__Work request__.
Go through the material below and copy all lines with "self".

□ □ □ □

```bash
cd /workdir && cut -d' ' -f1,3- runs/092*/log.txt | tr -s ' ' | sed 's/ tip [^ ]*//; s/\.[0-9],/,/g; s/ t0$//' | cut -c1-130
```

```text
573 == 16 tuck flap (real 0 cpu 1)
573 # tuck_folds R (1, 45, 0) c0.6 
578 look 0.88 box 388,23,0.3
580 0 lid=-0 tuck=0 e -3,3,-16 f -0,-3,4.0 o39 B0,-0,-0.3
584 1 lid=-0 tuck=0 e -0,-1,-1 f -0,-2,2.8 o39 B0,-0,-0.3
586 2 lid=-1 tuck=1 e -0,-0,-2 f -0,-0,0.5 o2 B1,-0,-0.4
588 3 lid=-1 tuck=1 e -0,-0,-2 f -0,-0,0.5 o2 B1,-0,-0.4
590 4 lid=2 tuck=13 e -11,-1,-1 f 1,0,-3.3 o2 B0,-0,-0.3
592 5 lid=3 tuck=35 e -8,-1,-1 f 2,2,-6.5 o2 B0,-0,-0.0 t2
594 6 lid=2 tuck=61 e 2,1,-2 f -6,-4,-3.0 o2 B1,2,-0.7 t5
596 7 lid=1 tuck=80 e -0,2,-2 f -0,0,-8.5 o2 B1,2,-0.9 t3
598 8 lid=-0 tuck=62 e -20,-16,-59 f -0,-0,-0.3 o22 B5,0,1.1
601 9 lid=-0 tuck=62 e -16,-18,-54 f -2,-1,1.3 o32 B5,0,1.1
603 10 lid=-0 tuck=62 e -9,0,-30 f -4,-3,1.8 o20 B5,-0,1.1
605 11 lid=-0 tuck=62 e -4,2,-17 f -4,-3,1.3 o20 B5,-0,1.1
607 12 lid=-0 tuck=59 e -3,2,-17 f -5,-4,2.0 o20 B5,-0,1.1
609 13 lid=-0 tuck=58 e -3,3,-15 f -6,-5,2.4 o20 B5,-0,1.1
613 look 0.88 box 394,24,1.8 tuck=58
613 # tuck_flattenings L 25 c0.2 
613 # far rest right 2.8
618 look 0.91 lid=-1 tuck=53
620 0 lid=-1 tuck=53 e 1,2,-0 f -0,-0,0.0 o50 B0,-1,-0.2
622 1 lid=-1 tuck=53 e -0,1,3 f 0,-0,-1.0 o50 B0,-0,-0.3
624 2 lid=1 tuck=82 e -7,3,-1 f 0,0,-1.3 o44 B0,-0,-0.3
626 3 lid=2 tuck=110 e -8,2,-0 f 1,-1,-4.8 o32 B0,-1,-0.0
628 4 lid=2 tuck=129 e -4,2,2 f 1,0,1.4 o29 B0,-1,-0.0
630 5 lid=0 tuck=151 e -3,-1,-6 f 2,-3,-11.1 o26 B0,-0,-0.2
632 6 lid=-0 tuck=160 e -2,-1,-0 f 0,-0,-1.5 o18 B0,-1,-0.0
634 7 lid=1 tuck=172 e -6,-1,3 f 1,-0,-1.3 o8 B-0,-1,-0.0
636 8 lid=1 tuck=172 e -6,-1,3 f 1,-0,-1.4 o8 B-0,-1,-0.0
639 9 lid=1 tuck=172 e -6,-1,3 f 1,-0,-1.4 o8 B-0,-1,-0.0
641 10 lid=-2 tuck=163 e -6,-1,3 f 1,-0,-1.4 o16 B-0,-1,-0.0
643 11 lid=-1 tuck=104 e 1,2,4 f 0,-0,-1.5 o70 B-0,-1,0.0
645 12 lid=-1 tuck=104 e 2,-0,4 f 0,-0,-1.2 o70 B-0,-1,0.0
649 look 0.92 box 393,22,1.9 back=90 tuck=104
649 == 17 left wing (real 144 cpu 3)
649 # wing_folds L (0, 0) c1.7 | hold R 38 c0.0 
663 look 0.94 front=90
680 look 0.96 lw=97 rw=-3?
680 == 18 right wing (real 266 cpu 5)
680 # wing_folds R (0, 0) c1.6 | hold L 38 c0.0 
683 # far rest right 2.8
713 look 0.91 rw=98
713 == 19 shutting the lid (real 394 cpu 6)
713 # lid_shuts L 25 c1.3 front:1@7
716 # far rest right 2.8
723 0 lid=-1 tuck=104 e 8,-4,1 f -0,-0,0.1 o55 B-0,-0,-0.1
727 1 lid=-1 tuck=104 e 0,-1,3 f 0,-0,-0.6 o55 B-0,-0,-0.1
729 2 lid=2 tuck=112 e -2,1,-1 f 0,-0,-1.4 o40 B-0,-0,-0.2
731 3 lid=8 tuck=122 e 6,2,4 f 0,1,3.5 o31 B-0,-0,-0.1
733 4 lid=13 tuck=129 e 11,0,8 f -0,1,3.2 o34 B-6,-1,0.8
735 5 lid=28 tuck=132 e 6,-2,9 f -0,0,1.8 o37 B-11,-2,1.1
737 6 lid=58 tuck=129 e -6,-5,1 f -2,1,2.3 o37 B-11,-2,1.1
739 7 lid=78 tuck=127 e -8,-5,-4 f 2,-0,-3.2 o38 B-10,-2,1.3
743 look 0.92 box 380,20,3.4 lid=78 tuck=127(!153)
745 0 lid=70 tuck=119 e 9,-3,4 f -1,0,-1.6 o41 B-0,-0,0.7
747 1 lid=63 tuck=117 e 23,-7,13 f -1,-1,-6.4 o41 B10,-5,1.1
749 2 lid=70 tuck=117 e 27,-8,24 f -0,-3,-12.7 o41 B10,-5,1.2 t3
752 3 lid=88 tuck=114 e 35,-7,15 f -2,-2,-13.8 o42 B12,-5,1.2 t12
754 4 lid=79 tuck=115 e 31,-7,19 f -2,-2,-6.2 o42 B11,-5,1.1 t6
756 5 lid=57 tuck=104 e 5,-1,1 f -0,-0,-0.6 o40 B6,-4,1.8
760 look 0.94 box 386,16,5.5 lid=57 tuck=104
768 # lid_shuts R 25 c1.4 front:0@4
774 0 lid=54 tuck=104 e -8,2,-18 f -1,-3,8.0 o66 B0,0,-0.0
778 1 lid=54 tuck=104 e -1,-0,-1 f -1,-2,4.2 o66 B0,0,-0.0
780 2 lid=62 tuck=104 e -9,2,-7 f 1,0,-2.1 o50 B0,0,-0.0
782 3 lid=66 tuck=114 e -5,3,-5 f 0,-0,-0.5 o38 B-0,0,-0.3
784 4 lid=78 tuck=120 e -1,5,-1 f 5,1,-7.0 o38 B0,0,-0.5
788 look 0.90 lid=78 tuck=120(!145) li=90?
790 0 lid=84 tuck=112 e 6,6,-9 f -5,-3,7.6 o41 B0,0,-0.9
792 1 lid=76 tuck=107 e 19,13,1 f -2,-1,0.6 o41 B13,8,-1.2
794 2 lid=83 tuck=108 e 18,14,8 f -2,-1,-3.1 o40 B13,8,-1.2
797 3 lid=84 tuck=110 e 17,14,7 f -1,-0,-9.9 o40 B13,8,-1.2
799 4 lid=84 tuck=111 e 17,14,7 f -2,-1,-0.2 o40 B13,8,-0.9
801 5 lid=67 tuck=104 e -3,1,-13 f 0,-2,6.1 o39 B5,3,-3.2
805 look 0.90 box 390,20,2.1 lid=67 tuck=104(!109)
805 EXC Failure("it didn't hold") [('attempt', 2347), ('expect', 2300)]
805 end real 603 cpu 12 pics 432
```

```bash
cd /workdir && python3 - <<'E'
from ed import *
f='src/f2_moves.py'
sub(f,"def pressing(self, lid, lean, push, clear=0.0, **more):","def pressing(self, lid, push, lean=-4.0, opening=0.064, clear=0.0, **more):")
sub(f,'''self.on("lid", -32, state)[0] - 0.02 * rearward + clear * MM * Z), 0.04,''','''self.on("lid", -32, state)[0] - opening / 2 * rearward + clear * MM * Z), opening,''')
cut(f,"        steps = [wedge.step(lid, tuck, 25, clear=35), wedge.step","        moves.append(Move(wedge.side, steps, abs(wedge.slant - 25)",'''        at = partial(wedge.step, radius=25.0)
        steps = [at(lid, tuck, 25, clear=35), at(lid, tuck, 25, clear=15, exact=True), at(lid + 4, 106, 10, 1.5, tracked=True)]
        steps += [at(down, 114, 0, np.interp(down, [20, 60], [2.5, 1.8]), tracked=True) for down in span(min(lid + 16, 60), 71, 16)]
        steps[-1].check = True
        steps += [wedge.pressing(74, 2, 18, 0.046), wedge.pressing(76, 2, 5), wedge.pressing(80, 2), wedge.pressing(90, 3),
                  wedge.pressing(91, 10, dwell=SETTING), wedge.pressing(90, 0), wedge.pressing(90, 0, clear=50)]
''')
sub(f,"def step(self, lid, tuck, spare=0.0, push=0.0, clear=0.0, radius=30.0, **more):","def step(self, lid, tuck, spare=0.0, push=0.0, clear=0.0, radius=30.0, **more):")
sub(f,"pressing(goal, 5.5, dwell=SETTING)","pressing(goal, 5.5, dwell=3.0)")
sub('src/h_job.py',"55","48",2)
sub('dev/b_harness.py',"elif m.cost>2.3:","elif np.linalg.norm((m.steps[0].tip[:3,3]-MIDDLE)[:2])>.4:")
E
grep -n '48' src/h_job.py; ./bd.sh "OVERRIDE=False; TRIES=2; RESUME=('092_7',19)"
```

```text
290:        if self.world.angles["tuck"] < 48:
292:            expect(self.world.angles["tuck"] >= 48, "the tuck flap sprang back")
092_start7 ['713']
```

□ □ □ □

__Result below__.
sub(f,"def pressing(self, lid, lean, push, clear=0.0, **more):","def pressing(self, lid, push, lean=-4.0, opening=0.064, clear=0.0, **more):")
sub(f,'''self.on("lid", -32, state)[0] - 0.02 * rearward + clear * MM * Z), 0.04,''','''self.on("lid", -32, state)[0] - opening / 2 * rearward + clear * MM * Z), opening,''')
sub(f,"def step(self, lid, tuck, spare=0.0, push=0.0, clear=0.0, radius=30.0, **more):","def step(self, lid, tuck, spare=0.0, push=0.0, clear=0.0, radius=30.0, **more):")
290:        if self.world.angles["tuck"] < 48:
292:            expect(self.world.angles["tuck"] >= 48, "the tuck flap sprang back")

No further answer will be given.